Voltando ao Sul da América Latina, a Venezuela também teve seu personagem evangélico em disputa eleitoral. Nas contestadas eleições presidenciais de 2018, Javier Bertucci, ficou em terceiro lugar. Bertucci é pastor e líder da Iglesia Cristiana Maranathá Venezuela. Uma de suas propostas era de diariamente fazer transmissões ao vivo na televisão de leitura da Bíblia. Em entrevista ao jornal El Estimulo, de Caracas, concedida em fevereiro de 2018, disse que se eleito governaria o país como administrou a sua igreja.

Na vizinha Colômbia, as igrejas neopentecostais demonstraram força na rejeição ao acordo de paz do Estado com as FARC, em 2016. Estima-se uma população de 10 milhões de evangélicos no pais. As igrejas pentecostais armaram uma frente de repudio ao acordo, acusando como uma ameaça às famílias colombianas. As confederações das igrejas da Colômbia estimaram na época que dos pouco mais de 6 milhões de votos contrários ao acordo, pelo menos um terço veio de cidadãos evangélicos.

Uma bancada evangélica surgiu até mesmo no Uruguai, o pais menos religioso da América Latina.
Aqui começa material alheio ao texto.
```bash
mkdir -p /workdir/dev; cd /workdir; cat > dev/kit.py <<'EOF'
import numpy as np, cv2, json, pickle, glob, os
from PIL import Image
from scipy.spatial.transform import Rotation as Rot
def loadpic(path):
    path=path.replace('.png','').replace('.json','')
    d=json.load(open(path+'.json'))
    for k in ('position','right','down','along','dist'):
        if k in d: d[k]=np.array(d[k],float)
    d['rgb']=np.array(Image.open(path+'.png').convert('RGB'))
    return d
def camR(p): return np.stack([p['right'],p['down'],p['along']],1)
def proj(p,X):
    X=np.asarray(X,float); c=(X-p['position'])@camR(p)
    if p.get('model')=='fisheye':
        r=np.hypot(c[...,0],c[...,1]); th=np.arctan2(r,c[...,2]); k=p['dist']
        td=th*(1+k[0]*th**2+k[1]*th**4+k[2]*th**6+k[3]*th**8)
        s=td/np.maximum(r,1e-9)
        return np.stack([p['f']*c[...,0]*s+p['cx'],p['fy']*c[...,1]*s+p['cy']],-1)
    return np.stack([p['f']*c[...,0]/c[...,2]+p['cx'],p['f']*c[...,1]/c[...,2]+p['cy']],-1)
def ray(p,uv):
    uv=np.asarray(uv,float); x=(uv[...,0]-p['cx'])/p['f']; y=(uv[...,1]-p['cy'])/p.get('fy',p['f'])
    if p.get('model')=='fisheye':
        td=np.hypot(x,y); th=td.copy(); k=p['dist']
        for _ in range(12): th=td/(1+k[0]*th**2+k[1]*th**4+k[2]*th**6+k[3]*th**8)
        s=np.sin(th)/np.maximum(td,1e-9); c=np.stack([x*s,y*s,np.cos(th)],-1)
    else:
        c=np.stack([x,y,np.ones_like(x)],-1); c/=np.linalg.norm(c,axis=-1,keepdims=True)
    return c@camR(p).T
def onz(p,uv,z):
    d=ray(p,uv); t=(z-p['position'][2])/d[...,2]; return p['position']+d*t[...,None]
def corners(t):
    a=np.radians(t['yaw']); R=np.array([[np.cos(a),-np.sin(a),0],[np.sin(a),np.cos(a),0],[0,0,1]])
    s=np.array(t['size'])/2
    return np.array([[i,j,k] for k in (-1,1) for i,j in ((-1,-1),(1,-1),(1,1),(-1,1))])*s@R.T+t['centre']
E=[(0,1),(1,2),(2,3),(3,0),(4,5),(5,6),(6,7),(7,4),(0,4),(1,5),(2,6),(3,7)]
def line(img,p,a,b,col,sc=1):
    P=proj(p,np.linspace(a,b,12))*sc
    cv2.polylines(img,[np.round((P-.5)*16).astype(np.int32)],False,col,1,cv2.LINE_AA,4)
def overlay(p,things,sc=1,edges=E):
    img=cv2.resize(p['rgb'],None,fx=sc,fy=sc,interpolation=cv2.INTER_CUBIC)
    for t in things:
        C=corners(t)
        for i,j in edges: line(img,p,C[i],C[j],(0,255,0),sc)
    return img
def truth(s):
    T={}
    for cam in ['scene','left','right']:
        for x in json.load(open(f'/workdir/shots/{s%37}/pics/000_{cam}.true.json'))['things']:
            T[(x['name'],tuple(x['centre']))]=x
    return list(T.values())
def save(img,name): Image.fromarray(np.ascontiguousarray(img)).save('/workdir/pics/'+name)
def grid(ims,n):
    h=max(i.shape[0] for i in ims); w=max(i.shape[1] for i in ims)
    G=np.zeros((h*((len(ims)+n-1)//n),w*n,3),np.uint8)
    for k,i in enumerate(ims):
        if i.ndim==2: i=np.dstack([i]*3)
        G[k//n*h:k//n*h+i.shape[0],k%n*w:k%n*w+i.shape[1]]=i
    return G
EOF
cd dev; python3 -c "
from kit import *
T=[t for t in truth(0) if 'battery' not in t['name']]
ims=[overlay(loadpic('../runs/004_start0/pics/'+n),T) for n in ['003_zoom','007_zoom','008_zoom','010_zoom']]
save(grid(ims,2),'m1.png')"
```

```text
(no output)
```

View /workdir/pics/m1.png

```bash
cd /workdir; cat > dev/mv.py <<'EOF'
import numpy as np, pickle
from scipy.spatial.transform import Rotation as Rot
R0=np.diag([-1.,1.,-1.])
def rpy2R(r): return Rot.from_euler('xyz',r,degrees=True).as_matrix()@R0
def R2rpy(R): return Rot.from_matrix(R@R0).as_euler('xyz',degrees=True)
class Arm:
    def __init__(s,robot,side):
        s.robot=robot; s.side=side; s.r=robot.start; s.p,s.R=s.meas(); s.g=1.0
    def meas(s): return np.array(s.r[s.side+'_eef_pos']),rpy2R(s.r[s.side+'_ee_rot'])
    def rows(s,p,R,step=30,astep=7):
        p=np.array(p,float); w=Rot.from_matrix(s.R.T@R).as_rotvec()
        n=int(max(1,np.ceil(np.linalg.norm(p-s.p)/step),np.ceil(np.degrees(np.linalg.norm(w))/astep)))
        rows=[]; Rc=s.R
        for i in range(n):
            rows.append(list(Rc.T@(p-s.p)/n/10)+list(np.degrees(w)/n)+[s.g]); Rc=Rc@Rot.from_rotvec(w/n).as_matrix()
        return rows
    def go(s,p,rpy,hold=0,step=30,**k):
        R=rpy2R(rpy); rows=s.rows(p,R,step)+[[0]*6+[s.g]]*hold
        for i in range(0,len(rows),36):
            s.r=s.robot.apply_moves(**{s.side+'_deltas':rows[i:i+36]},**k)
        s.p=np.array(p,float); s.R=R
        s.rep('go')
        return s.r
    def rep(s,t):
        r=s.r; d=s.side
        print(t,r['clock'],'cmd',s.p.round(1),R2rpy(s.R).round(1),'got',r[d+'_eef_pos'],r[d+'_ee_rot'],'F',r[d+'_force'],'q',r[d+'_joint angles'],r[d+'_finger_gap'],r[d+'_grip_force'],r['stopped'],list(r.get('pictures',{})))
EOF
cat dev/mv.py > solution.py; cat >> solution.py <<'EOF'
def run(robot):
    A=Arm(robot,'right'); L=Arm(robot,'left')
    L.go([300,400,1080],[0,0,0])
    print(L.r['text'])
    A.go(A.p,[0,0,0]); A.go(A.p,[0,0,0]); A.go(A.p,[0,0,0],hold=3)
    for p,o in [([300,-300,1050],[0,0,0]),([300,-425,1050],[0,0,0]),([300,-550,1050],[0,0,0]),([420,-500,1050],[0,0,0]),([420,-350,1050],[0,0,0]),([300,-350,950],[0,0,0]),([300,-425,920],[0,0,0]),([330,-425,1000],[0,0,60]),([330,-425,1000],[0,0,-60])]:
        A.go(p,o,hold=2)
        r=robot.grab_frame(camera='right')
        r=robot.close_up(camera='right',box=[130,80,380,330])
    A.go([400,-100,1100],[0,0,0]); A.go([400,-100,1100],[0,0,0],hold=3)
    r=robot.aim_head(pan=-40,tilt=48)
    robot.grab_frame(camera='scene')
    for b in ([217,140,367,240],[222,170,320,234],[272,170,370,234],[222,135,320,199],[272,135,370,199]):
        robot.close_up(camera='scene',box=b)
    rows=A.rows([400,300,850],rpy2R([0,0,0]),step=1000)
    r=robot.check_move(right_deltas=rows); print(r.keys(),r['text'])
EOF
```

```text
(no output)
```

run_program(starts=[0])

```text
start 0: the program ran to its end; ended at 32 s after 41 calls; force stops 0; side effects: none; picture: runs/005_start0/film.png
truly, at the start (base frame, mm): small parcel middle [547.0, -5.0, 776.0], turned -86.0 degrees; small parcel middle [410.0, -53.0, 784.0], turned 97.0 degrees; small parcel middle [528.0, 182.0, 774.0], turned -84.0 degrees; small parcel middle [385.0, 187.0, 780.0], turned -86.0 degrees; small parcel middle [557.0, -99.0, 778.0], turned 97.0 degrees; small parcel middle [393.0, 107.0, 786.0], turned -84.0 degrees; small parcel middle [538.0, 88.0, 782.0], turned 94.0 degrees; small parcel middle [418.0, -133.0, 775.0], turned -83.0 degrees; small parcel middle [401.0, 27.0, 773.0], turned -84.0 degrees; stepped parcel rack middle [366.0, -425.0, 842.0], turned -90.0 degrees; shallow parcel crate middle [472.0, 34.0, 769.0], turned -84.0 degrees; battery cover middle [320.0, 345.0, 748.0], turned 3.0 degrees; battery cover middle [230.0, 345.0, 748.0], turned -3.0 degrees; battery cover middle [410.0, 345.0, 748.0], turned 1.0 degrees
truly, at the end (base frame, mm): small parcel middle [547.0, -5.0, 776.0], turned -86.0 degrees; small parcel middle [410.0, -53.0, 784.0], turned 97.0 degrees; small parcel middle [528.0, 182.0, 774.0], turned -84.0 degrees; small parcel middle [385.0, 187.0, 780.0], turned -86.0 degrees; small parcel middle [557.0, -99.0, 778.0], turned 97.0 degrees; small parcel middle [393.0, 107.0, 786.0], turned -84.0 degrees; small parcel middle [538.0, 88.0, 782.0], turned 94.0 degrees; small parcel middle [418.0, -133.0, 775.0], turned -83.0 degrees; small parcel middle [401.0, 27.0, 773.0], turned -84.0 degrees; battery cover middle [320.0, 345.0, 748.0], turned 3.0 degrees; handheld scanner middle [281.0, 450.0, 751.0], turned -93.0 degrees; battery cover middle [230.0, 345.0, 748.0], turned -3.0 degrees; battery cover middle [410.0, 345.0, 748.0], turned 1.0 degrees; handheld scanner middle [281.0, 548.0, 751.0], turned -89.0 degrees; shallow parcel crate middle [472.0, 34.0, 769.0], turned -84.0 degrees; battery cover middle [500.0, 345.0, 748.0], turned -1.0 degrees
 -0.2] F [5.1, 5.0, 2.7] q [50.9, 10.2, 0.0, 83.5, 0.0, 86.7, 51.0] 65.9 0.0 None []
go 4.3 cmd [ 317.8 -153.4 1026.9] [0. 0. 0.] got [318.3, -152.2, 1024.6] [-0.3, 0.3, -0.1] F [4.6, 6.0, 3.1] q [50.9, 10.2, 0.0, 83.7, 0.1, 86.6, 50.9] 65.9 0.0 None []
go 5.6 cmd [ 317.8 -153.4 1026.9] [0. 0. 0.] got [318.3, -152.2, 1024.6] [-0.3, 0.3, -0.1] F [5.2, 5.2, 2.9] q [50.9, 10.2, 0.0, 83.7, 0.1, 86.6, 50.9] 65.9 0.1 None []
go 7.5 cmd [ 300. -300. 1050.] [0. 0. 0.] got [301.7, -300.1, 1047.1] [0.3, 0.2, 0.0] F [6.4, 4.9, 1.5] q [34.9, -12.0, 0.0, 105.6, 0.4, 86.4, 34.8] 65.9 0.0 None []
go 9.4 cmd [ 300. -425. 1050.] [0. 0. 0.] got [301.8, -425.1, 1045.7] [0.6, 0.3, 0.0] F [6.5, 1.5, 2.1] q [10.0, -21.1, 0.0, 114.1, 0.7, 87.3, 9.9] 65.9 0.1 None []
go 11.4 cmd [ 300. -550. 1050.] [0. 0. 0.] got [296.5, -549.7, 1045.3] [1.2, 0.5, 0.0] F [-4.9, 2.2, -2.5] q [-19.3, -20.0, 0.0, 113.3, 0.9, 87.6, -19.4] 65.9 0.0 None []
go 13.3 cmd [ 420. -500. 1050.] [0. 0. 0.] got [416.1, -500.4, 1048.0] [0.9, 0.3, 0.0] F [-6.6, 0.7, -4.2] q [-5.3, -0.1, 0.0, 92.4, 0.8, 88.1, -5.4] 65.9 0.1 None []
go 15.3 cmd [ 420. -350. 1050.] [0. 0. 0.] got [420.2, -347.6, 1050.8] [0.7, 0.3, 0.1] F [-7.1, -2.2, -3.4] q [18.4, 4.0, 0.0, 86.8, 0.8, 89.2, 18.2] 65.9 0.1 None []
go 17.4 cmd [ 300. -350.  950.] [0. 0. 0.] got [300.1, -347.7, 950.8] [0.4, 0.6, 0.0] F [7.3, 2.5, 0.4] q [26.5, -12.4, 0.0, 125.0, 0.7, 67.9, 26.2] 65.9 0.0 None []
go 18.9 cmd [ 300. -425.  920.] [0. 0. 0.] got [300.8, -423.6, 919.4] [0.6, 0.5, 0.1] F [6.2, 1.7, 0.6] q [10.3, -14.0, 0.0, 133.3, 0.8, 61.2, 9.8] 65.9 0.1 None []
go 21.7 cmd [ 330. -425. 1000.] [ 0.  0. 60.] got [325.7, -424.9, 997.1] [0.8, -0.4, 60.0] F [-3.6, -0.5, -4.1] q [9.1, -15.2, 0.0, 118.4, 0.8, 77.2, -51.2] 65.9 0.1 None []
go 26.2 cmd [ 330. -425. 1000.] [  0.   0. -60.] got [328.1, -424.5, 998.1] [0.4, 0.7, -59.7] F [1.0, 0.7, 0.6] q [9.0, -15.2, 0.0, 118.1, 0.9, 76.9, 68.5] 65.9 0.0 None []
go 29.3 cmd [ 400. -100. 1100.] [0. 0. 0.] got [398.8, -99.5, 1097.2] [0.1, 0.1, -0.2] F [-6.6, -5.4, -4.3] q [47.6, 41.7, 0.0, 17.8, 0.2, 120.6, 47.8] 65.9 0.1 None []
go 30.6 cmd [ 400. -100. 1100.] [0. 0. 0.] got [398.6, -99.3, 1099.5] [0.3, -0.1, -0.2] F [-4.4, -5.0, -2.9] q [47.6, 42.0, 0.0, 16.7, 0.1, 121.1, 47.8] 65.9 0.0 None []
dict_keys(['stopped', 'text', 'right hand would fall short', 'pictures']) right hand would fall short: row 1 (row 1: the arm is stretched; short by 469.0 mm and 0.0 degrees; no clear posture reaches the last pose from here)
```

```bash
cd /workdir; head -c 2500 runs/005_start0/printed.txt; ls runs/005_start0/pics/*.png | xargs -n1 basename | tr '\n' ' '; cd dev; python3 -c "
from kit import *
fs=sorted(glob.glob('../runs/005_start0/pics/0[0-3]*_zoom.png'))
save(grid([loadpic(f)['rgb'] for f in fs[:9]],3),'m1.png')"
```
Entre os nomes de destaque está a senadora pelo Partido Nacional Verónica Alonso, e pré-candidata à presidência nas eleições de 2019. Verónica é participante da igreja Misión Vida, tem como aliados os dirigentes espirituais, o deputado e pastor Álvaro Dastugue e Jorge Márquez fundadores da igreja. Apesar de pequena representatividade, a bancada evangélica travou por um ano a Lei de Transgêneros, recentemente aprovada.

Espalhados pela América Latina, as igrejas neopentecostais surgem com um projeto de poder defendido nas urnas. Os demônios que Décio Monteiro prenunciava são a vigência da ordem neoliberal legitimada e sustentada pela fé.

Jair Bolsonaro é apenas uma das representações desse modelo que se constrói a décadas no continente.